Quinn Matthew, Albright Alex, Kent Victoria, Morrissey Patrick, Katz Luca, Kutschke Michael, Lemme Nicholas, Tabaddor Ramin R
Department of Orthopaedic Surgery, The Warren Alpert Medical School of Brown University, Providence, Rhode Island, U.S.A.
The Warren Alpert Medical School of Brown University, Providence, Rhode Island, U.S.A.
Arthrosc Sports Med Rehabil. 2024 Jul 9;6(5):100972. doi: 10.1016/j.asmr.2024.100972. eCollection 2024 Oct.
To evaluate the efficacy of the senior author's hybrid "mini-open" technique for abductor tendon repair at 2-year follow-up.
After institutional review board approval, we performed a retrospective review of prospectively collected data for all patients undergoing isolated mini-open gluteus medius tendon repairs from January 2018 to January 2022. Inclusion criteria included ongoing abductor pain refractory to nonoperative management, magnetic resonance imaging demonstrating gluteus medius/minimus tear, completion of preoperative patient-reported outcome measures (PROMs) including Modified Harris Hip Score (mHHS), Hip Outcome Score for Activities of Daily Living (HOS-ADL), Hip Outcome Score for Sports-Related Activities (HOS-SS), and visual analog scale (VAS) for pain and minimum 2-year follow-up. PROMs were assessed at preoperative, 6-month, 1-year, and 2-year postoperative intervals. Paired-sample tests were used to compare the change in each outcome measure. The minimal clinically important difference (MCID) was calculated, and complications were recorded.
Sixty-one patients (59 female, 96.7%) with an average age of 61.4 ± 1.3 years were included. The mean follow-up was 25.9 ± 1.13 months. mHHS improved from a mean of 47.2 preoperatively to 68.9 at 2 years ( < 0.001), HOS-ADL from 54 to 78.9 ( < 0.001), HOS-SS from 37 to 66.5 ( = 0.015), and VAS from 13.3 to 7.4 ( = 0.001). The MCIDs for mHHS, HOS-ADL, HOS-SS, and VAS were 11.1 (60% achievement), 6.1 (78.6% achievement), 9.7 (80.3% achievement), and 14.5 (75.4% achievement), respectively. Two patients experienced retears (3.2%), with no other complications reported.
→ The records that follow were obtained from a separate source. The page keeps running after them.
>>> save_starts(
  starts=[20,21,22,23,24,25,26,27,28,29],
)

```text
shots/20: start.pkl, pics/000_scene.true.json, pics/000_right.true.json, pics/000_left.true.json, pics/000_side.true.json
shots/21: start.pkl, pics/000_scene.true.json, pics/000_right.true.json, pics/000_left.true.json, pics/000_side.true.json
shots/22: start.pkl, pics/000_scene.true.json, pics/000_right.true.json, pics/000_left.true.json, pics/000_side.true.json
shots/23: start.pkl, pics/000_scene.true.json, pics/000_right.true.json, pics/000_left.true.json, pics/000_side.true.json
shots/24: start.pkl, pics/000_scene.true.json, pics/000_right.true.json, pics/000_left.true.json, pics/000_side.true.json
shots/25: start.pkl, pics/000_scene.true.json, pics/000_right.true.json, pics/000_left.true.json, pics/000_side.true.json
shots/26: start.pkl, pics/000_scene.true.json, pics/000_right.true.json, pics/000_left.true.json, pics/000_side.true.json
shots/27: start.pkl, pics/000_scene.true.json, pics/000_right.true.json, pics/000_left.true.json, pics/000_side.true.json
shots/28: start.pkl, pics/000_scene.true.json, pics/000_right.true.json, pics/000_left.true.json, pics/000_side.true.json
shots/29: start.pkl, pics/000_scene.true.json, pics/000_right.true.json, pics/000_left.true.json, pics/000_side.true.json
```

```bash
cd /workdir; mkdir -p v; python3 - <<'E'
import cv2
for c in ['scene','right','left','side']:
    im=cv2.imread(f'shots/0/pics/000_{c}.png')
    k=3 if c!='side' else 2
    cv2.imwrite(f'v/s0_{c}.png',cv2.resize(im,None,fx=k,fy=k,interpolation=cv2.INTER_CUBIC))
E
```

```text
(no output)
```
The mini-open technique for abductor tendon repair provides sustained improvement in both pain and function-related PROMs at 2-year follow-up with comparable complication rates to endoscopic and open techniques in 1 surgeon's practice.
Level IV, therapeutic retrospective case series.
在2年随访期评估资深作者的混合“迷你开放”技术用于外展肌腱修复的疗效。
经机构审查委员会批准后,我们对2018年1月至2022年1月期间所有接受单纯迷你开放臀中肌腱修复的患者的前瞻性收集数据进行了回顾性分析。纳入标准包括非手术治疗无效的持续性外展疼痛、磁共振成像显示臀中肌/臀小肌撕裂、完成术前患者报告结局测量(PROMs),包括改良Harris髋关节评分(mHHS)、日常生活髋关节结局评分(HOS-ADL)、与运动相关活动的髋关节结局评分(HOS-SS)以及疼痛视觉模拟量表(VAS),且随访至少2年。在术前、术后6个月、1年和2年时评估PROMs。采用配对样本检验比较各结局测量指标的变化。计算最小临床重要差异(MCID),并记录并发症情况。
纳入61例患者(59例女性,96.7%),平均年龄61.4±1.3岁。平均随访时间为25.9±1.13个月。mHHS从术前平均47.2分提高到2年时的68.9分(P<0.001),HOS-ADL从54分提高到78.9分(P<0.001),HOS-SS从37分提高到66.5分(P=0.015),VAS从13.3分降低到7.4分(P=0.001)。mHHS、HOS-ADL、HOS-SS和VAS的MCID分别为11.1(达成率60%)、6.1(达成率78.6%)、9.7(达成率80.3%)和14.5(达成率75.4%)。2例患者出现再次撕裂(3.2%),未报告其他并发症。
在1名外科医生的实践中,外展肌腱修复的迷你开放技术在2年随访期能使疼痛和功能相关的PROMs持续改善,并发症发生率与内镜和开放技术相当。
IV级,治疗性回顾性病例系列。